4, rapid and subjected to slag formation and de inneun rapid slag forming and dephosphorization in the converter tapping process, the control C from the converter end point of 0.02 ~ 0.10%, and controls the activity of α _o of oxygen to 600 ~ 1000ppm, converter tapping Injecting argon gas through the alloy chute and blowing argon gas to perform agitation;
(5) The pure refining of the molten steel in the RH refining process is performed by injecting the refining spheres when the degree of vacuum of the RH refining treatment is 66.7 to 500 Pa;
(6) a pre-process protective casting step,
The desulfurized sphere is formed by preparing 20 to 55% of cold recovered white slag, 20 to 50% of CaO, 5 to 15% of CaF _{2 and} 5 to 15% of CaCO ₃ in LF according to the weight percentage, CaF ₂ , CaCO ₃ and LF, the particle size of the cold recovered white slag is ≤100 μm;
The desulfurizing agent is formed by preparing LF in an amount of 10 to 65% of cold recovered white slag, 10 to 65% of CaO, 1 to 15% of CaF ₂ and 5 to 30% of CaCO ₃ in weight percentage, CaF ₂ , CaCO ₃ and LF, the particle size of the cold recovered white slag is ≤100 μm;
The purifying spheres are formed by preparing raw materials of 10 to 60% of cold recovered white slag, 15 to 65% of CaO, 1 to 15% of CaF ₂ , 5 to 30% of CaCO ₃ and 1 to 15% of Ca according to weight percentage Wherein CaO, CaF ₂ , CaCO ₃ and LF are used, and the particle size of the cold recovered white slag is ≤100 μm.
The method according to claim 1,
Wherein the desulfurized sphere of step (1) has an input amount of the desulfurized sphere of 2 to 8 kg / t.
The method according to claim 1,
Specific examples of the dephosphorization step 4 is that the amount of the specific control to the dephosphorization 3 ~ 12kg / t, and an argon gas blowing intensity is controlled to ^{30Nm 3 · t -1 · h ~} 150Nm 3 · t -1 · h , and , And the argon gas inlet stirring time is 0 to 7 min.

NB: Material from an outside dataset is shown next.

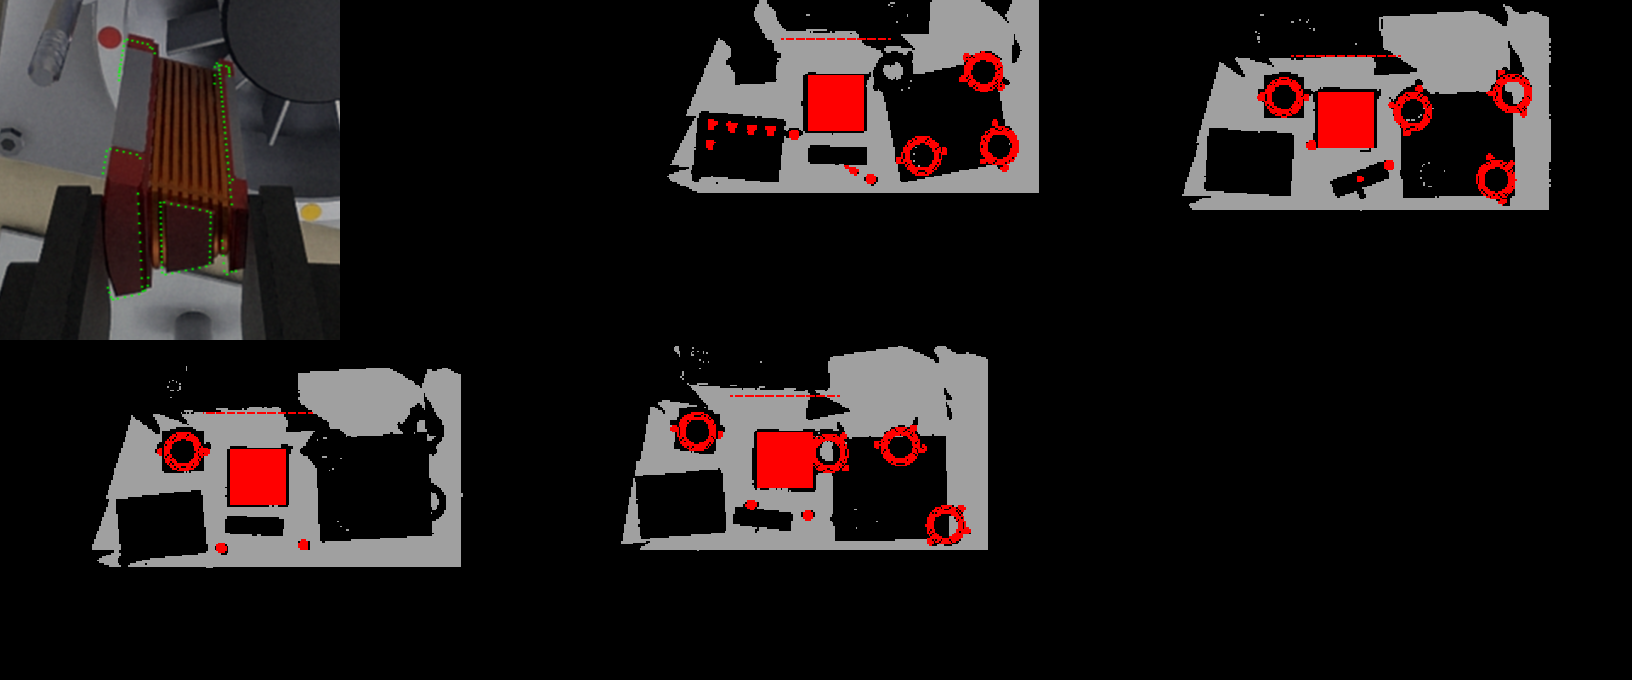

The method according to claim 1,
The method of manufacturing a low cost clean steel according to claim 5, wherein, in the introduction of the purifier, the downfalling pipe is located on the other side of the charging port.
The method according to claim 1,
The sulphurizing sphere, the dense sphere and the purifying sphere are all manufactured by a dry compression method. The sizes of various spheres are between 5 and 25 mm, the sieving strength of the sphere is controlled between 5 and 35 MPa, To < RTI ID = 0.0 > 35s. ≪ / RTI >
The method according to claim 1 or 4,
Wherein the CaO in the purifying sphere is replaced with a composite powder obtained by mixing MgO or CaO with MgO at an arbitrary ratio.
The method according to claim 1 or 4,
Wherein the CaCO ₃ in the purifying sphere can be replaced with a composite powder obtained by mixing MgCO ₃ or CaCO ₃ and MgCO ₃ at an arbitrary ratio, and the particle size of MgCO ₃ is ≤100 μm.
The method according to claim 1 or 4,
Wherein the Ca powder in the purifying spheres can be replaced with a Mg powder or a powder mixture of Ca powder and Mg powder at an arbitrary ratio and the Ca powder and the Mg powder have a particle size of less than 1 mm.
The method according to claim 1,
Wherein the activity of the MgO is > 200 ml and the activity of CaO is > = 200 ml.